I would guess that the most common is the safety regulation versus security risk, were a safety regulation with good intentions is formulated in way so that it is too prescriptive (i.e. the intention is lost in technical details not always applicable) and makes procedures unnecessarily complex onboard. These complex procedures will then increase the security risk by making security measures hard to get in place at the right time and drowning security issues in administrative safety work.

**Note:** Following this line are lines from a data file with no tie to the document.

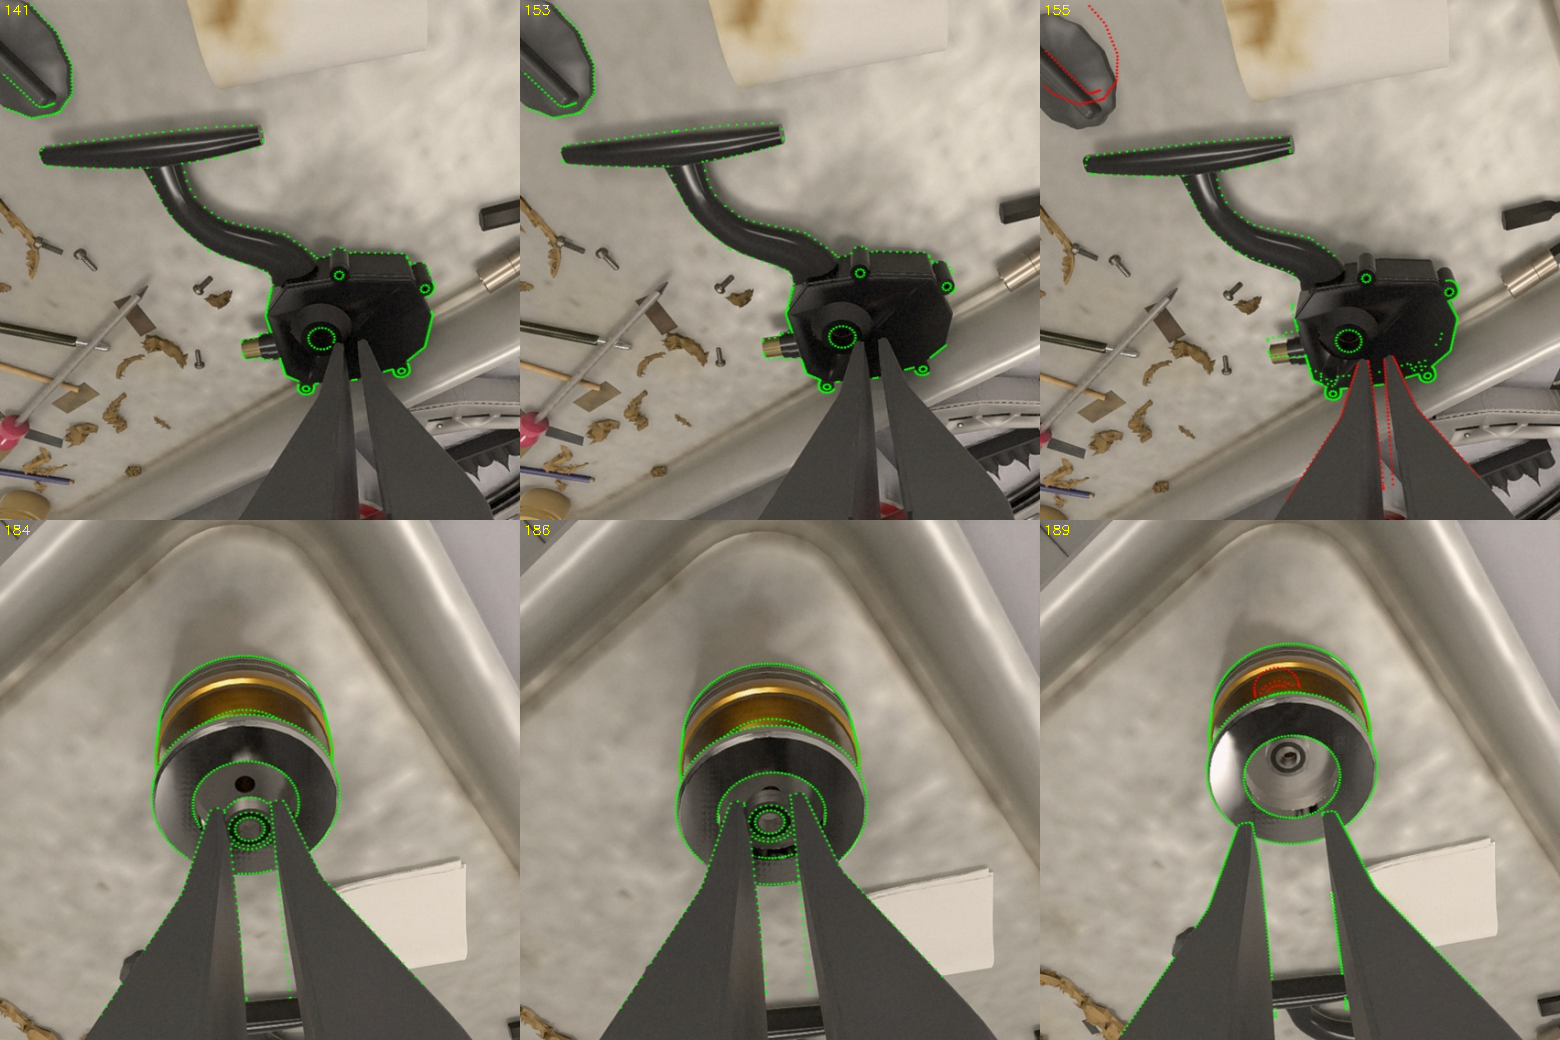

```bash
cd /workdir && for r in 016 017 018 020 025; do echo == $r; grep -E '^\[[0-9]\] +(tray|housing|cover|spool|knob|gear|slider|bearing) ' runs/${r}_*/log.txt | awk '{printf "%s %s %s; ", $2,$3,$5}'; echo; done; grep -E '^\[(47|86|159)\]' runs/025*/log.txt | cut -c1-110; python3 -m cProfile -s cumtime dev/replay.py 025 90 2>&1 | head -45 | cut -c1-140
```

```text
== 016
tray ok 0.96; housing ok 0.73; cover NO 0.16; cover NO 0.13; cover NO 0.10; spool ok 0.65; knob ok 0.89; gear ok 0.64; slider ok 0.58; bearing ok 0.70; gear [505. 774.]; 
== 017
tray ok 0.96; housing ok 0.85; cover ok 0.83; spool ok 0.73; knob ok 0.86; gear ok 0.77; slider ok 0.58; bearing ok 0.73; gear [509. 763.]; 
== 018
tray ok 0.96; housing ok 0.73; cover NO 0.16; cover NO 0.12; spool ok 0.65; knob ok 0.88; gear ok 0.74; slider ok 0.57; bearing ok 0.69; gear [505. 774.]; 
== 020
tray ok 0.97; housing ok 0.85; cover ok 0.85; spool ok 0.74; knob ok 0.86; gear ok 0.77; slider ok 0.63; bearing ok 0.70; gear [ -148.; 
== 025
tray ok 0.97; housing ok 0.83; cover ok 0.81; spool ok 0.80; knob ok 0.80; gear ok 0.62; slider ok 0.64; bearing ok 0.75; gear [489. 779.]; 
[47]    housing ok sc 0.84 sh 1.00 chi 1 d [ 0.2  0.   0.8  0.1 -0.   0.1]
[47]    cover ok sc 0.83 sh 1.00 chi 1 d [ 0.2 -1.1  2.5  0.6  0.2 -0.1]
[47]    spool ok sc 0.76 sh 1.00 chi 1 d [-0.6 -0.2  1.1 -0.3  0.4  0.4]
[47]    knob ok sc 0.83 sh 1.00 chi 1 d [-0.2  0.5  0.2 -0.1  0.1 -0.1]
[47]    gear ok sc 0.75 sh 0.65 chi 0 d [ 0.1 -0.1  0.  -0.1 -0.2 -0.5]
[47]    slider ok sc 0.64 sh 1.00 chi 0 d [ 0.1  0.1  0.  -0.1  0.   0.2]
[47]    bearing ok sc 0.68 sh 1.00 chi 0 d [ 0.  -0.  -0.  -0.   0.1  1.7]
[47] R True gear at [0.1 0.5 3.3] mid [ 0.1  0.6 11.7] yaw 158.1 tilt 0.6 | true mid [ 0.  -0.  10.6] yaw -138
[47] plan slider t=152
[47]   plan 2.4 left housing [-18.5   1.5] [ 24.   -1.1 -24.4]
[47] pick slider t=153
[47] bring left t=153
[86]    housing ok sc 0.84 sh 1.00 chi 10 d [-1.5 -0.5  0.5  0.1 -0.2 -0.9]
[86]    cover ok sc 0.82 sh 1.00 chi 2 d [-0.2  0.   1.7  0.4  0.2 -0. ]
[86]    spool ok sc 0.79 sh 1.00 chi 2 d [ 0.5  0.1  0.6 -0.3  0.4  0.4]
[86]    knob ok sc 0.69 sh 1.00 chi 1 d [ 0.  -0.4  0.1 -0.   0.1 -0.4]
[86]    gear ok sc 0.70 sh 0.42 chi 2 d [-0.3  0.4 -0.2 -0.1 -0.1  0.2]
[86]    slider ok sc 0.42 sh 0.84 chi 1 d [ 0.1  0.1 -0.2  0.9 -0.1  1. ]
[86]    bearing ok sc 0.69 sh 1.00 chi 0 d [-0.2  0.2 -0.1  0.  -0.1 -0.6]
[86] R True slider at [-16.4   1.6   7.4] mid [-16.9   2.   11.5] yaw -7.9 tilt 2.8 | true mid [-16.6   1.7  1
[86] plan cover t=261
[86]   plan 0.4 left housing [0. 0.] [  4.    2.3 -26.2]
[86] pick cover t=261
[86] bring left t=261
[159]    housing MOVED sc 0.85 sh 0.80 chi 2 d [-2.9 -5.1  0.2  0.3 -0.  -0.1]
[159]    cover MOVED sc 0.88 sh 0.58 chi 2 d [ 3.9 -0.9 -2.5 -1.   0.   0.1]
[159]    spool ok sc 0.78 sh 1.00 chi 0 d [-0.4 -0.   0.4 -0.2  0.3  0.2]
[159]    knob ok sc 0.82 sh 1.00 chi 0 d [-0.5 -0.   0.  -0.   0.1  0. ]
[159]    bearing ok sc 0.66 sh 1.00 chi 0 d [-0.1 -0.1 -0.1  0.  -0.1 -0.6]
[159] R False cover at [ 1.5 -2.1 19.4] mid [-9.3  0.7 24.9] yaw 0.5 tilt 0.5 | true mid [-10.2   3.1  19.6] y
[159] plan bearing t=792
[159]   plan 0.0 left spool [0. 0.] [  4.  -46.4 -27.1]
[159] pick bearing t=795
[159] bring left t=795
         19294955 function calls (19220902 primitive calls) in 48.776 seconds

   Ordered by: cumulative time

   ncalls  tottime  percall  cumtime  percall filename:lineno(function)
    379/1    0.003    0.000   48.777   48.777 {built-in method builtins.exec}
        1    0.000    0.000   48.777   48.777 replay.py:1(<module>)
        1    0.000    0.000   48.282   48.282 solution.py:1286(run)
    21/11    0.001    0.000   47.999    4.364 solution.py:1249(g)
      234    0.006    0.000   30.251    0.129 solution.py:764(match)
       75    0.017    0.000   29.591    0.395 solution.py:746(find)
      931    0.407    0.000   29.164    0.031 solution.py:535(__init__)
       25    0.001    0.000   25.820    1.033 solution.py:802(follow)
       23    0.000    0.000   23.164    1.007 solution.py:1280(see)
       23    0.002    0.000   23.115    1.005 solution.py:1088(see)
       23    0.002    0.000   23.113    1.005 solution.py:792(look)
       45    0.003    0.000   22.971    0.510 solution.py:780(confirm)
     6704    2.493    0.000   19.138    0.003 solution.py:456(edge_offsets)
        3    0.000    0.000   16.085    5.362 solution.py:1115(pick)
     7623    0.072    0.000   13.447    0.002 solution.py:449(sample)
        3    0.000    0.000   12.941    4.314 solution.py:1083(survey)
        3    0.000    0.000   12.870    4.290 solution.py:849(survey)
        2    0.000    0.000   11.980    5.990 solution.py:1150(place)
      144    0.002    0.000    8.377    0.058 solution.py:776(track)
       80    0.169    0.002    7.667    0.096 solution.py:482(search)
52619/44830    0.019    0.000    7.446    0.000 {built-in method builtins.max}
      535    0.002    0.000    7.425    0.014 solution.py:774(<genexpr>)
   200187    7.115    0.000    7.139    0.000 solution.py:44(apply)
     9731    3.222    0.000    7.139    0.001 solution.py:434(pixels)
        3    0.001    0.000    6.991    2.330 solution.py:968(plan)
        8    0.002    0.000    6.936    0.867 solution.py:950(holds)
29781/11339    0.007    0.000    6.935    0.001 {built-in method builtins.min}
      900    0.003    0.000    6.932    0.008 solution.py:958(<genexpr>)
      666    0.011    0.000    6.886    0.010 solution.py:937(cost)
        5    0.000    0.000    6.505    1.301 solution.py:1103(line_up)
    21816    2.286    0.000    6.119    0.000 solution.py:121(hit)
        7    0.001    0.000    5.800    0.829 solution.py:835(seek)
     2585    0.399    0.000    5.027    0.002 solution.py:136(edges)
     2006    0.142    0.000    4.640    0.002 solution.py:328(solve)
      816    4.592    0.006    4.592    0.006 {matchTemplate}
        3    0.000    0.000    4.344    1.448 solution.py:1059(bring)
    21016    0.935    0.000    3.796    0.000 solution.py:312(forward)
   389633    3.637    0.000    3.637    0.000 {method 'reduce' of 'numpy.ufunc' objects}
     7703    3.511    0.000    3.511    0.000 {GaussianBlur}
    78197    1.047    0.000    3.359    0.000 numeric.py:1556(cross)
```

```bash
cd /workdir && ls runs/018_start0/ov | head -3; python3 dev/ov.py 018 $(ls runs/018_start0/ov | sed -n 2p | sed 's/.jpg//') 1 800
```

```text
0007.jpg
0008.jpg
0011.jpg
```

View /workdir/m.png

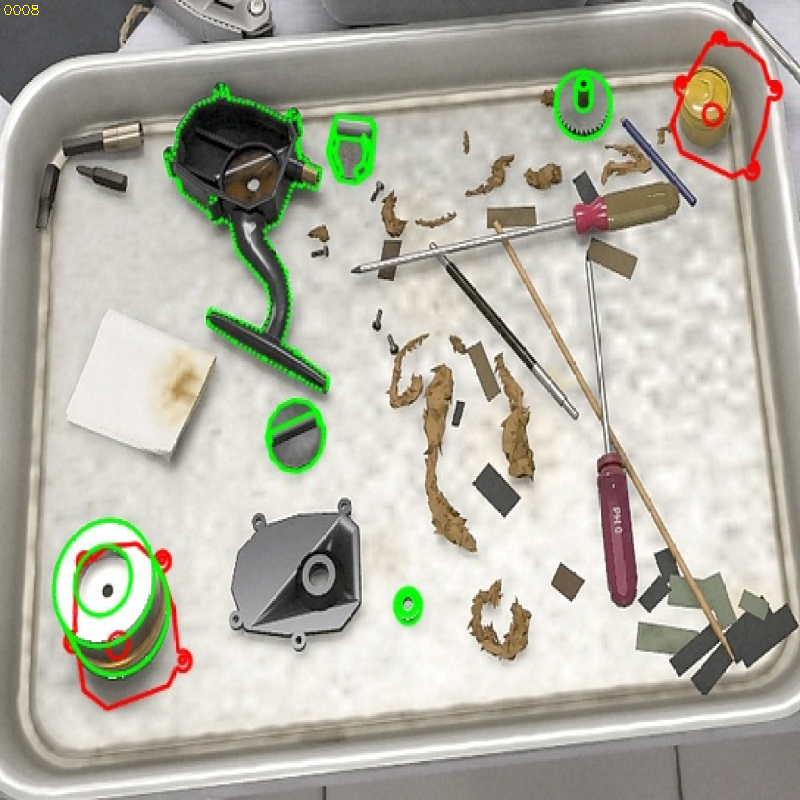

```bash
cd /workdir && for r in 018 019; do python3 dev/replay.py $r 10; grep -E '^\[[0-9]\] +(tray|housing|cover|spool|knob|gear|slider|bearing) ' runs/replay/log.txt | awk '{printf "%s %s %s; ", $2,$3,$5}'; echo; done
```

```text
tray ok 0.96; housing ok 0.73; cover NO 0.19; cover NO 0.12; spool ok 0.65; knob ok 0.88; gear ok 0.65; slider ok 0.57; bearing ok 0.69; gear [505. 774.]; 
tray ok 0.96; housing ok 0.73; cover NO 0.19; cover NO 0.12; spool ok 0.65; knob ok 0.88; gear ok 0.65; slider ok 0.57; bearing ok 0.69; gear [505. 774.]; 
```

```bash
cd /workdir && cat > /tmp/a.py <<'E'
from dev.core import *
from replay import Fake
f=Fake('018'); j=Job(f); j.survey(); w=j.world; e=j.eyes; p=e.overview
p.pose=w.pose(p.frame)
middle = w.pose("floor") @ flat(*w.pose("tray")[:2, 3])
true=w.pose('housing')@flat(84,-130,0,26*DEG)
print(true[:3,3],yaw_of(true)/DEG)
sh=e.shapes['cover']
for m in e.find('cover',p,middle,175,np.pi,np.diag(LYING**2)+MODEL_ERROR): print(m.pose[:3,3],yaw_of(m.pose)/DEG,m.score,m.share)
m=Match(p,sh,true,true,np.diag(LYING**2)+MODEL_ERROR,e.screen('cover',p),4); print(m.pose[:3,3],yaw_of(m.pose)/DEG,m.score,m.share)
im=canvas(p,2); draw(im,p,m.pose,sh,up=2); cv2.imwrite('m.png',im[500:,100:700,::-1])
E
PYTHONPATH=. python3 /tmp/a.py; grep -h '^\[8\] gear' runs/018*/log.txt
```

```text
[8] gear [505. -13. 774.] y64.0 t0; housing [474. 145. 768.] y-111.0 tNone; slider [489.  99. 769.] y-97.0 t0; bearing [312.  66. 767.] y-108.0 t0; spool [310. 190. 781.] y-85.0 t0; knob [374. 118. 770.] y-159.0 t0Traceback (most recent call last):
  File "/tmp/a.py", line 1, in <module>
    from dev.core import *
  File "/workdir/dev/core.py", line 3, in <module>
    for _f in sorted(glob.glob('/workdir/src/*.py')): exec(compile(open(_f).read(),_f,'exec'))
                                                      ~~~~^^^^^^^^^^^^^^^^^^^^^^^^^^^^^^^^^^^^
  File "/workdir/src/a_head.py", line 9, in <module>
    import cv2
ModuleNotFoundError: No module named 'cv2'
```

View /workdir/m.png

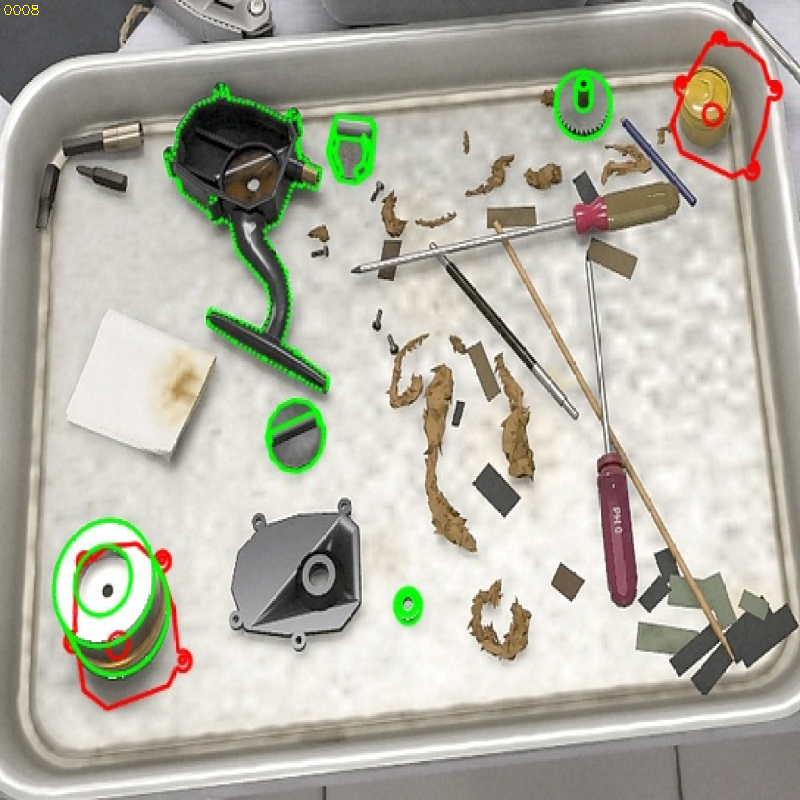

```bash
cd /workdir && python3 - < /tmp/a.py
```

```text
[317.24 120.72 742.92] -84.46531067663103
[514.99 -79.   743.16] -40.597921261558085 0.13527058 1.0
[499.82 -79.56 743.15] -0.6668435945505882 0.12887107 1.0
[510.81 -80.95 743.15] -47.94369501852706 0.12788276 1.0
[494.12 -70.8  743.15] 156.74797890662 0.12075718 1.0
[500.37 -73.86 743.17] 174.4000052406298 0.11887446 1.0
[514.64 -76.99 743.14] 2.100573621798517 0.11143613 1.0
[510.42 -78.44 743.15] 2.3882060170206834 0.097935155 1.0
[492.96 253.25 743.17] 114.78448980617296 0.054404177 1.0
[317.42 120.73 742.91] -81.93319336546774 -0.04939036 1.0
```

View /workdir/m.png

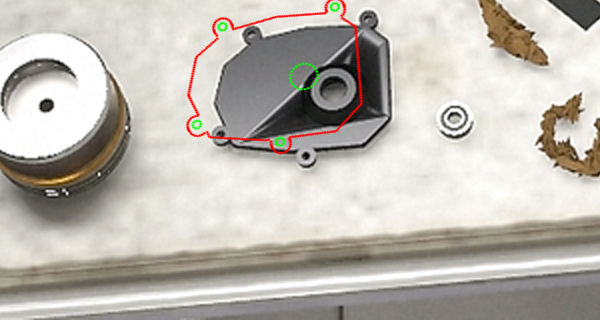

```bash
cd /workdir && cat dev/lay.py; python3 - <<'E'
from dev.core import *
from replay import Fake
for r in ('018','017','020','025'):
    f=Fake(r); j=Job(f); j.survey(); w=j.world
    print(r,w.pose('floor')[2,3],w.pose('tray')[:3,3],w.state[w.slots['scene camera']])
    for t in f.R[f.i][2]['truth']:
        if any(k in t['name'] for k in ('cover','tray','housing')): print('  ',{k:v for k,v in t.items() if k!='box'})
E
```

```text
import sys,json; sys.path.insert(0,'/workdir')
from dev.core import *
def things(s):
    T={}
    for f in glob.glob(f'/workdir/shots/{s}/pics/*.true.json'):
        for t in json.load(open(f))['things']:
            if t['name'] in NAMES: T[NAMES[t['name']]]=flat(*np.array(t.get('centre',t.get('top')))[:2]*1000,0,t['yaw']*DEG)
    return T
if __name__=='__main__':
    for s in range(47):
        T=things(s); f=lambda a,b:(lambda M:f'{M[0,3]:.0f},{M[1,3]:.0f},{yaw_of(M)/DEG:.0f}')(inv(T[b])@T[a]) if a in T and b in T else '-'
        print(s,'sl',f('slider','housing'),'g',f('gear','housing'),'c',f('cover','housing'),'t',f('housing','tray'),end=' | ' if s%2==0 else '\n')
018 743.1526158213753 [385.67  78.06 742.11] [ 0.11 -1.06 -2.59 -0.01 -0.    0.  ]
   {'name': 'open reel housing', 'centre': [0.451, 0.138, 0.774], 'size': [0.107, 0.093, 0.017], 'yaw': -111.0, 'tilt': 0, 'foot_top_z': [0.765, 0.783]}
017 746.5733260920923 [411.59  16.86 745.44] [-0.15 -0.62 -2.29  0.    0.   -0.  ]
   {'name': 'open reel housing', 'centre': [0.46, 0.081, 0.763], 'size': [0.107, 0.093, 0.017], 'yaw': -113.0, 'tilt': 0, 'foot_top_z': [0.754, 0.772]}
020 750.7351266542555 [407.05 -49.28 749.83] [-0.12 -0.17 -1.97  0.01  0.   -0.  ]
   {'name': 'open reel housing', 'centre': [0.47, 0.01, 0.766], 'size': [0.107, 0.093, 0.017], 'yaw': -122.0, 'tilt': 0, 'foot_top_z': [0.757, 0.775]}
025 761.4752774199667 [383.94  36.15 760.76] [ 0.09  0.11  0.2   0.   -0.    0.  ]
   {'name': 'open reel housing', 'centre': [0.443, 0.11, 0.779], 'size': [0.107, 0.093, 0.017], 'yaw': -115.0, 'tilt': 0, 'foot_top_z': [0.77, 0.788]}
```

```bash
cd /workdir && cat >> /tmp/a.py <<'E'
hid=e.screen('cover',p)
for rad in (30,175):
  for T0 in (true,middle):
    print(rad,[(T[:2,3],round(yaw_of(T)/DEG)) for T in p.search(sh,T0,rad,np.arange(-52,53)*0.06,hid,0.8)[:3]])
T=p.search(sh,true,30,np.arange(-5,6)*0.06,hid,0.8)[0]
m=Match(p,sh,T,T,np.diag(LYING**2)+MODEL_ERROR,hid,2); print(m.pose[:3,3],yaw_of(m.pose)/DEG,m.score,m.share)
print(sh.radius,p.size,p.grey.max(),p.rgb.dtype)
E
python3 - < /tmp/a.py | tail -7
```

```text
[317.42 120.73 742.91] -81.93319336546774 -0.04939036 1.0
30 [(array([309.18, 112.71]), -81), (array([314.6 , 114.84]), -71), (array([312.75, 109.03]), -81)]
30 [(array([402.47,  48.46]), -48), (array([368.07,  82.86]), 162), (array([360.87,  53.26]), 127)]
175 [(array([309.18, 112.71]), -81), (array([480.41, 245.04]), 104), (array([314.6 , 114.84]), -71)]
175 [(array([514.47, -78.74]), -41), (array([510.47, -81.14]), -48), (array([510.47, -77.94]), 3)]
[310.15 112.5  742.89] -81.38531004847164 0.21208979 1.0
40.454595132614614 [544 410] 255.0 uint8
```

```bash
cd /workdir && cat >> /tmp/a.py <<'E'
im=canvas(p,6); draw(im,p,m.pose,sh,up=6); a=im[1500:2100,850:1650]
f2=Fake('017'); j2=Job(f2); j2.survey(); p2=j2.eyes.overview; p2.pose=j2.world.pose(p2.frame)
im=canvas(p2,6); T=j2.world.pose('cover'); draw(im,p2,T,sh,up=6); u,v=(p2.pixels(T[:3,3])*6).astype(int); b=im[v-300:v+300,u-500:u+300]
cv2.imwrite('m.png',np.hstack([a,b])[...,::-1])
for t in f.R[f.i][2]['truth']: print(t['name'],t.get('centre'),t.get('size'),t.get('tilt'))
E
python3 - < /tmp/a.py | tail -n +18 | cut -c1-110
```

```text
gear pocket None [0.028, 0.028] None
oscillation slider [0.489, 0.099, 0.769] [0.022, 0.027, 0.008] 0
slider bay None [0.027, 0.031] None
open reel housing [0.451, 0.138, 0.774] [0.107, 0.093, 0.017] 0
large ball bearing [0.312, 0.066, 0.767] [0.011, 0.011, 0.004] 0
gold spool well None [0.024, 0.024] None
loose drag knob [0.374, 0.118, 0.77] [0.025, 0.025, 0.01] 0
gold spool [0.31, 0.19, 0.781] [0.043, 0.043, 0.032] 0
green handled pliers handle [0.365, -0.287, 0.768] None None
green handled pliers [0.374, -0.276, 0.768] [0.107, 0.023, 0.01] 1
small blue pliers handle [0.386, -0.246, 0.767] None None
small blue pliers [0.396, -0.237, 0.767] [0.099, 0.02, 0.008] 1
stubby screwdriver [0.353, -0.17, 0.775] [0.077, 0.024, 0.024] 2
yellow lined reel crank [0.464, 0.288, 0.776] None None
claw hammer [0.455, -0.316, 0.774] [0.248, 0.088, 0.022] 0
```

Another one is the fact that safety hazards often are the same for the ship and the security threat. For example; making it easy and safe for the crew to embark also can enable the threat with easier access to the ship or sailing in good weather also makes it easier for the threat to come close.
In my research I come across a lot of these challenges between safety and security. They are seldom big problems and so far not a big problem by them self. Often the crew find ways to work around the problem and no changes are “needed” higher up in the organization. However, on a system level, these challenges between safety and security is a proof of that safety and security analysis is performed separate from each other and are therefore a symptoms of one of the big limitations with the security work performed today: it is not mature enough to meet the results of the safety analysis.
The only way to find the right mix is to do safety and security analysis in the same way…


  1. Has there been any research done on this topic? Quite interested while writing a thesis concerning this problem?

  2. I've not seen such research. I've been included in such discussions regarding both civlian ships and military ships, but they are often based personal experience without systematic support.